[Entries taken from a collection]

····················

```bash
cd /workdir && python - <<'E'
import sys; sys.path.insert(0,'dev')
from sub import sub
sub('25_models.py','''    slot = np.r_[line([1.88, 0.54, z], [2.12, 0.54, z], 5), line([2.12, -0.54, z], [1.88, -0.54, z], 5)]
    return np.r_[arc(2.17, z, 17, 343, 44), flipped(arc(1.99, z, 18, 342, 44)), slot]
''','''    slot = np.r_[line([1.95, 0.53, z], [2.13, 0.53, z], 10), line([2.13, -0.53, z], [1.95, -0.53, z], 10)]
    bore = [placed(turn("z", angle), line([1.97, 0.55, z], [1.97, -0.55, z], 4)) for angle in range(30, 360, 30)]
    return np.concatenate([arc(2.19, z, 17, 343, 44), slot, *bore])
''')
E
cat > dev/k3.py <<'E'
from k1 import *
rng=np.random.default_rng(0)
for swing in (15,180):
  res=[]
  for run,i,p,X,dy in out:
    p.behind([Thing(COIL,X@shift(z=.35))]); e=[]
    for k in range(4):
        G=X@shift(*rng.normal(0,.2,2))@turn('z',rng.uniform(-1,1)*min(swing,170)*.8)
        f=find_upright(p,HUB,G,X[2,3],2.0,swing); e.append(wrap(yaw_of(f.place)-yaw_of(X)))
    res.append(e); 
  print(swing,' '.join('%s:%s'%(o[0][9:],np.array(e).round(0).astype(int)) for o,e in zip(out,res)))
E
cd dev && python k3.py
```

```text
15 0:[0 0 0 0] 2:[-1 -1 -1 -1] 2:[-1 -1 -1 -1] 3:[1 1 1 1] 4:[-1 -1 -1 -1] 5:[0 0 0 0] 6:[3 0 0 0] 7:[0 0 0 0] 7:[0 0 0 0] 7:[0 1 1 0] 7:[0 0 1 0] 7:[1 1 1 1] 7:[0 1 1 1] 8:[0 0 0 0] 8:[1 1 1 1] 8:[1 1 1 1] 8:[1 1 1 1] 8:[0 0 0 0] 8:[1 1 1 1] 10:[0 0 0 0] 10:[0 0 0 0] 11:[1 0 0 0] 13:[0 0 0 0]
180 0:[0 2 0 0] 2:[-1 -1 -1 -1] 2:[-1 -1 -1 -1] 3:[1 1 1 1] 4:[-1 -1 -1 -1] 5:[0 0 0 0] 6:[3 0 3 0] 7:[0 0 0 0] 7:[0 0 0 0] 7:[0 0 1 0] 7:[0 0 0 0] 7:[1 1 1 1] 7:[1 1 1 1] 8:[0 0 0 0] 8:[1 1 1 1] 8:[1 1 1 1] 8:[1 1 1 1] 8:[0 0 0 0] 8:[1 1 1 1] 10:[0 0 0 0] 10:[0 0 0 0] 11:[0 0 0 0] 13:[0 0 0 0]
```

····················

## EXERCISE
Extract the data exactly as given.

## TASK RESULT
```bash
cd /workdir && python - <<'E'
import sys; sys.path.insert(0,'dev')
from sub import sub
sub('25_models.py','''    slot = np.r_[line([1.88, 0.54, z], [2.12, 0.54, z], 5), line([2.12, -0.54, z], [1.88, -0.54, z], 5)]
    return np.r_[arc(2.17, z, 17, 343, 44), flipped(arc(1.99, z, 18, 342, 44)), slot]
''','''    slot = np.r_[line([1.95, 0.53, z], [2.13, 0.53, z], 10), line([2.13, -0.53, z], [1.95, -0.53, z], 10)]
    bore = [placed(turn("z", angle), line([1.97, 0.55, z], [1.97, -0.55, z], 4)) for angle in range(30, 360, 30)]
    return np.concatenate([arc(2.19, z, 17, 343, 44), slot, *bore])
''')
E
cat > dev/k3.py <<'E'
from k1 import *
rng=np.random.default_rng(0)
for swing in (15,180):
  res=[]
  for run,i,p,X,dy in out:
    p.behind([Thing(COIL,X@shift(z=.35))]); e=[]
    for k in range(4):
        G=X@shift(*rng.normal(0,.2,2))@turn('z',rng.uniform(-1,1)*min(swing,170)*.8)
        f=find_upright(p,HUB,G,X[2,3],2.0,swing); e.append(wrap(yaw_of(f.place)-yaw_of(X)))
    res.append(e); 
  print(swing,' '.join('%s:%s'%(o[0][9:],np.array(e).round(0).astype(int)) for o,e in zip(out,res)))
E
cd dev && python k3.py
```

```text
15 0:[0 0 0 0] 2:[-1 -1 -1 -1] 2:[-1 -1 -1 -1] 3:[1 1 1 1] 4:[-1 -1 -1 -1] 5:[0 0 0 0] 6:[3 0 0 0] 7:[0 0 0 0] 7:[0 0 0 0] 7:[0 1 1 0] 7:[0 0 1 0] 7:[1 1 1 1] 7:[0 1 1 1] 8:[0 0 0 0] 8:[1 1 1 1] 8:[1 1 1 1] 8:[1 1 1 1] 8:[0 0 0 0] 8:[1 1 1 1] 10:[0 0 0 0] 10:[0 0 0 0] 11:[1 0 0 0] 13:[0 0 0 0]
180 0:[0 2 0 0] 2:[-1 -1 -1 -1] 2:[-1 -1 -1 -1] 3:[1 1 1 1] 4:[-1 -1 -1 -1] 5:[0 0 0 0] 6:[3 0 3 0] 7:[0 0 0 0] 7:[0 0 0 0] 7:[0 0 1 0] 7:[0 0 0 0] 7:[1 1 1 1] 7:[1 1 1 1] 8:[0 0 0 0] 8:[1 1 1 1] 8:[1 1 1 1] 8:[1 1 1 1] 8:[0 0 0 0] 8:[1 1 1 1] 10:[0 0 0 0] 10:[0 0 0 0] 11:[0 0 0 0] 13:[0 0 0 0]
```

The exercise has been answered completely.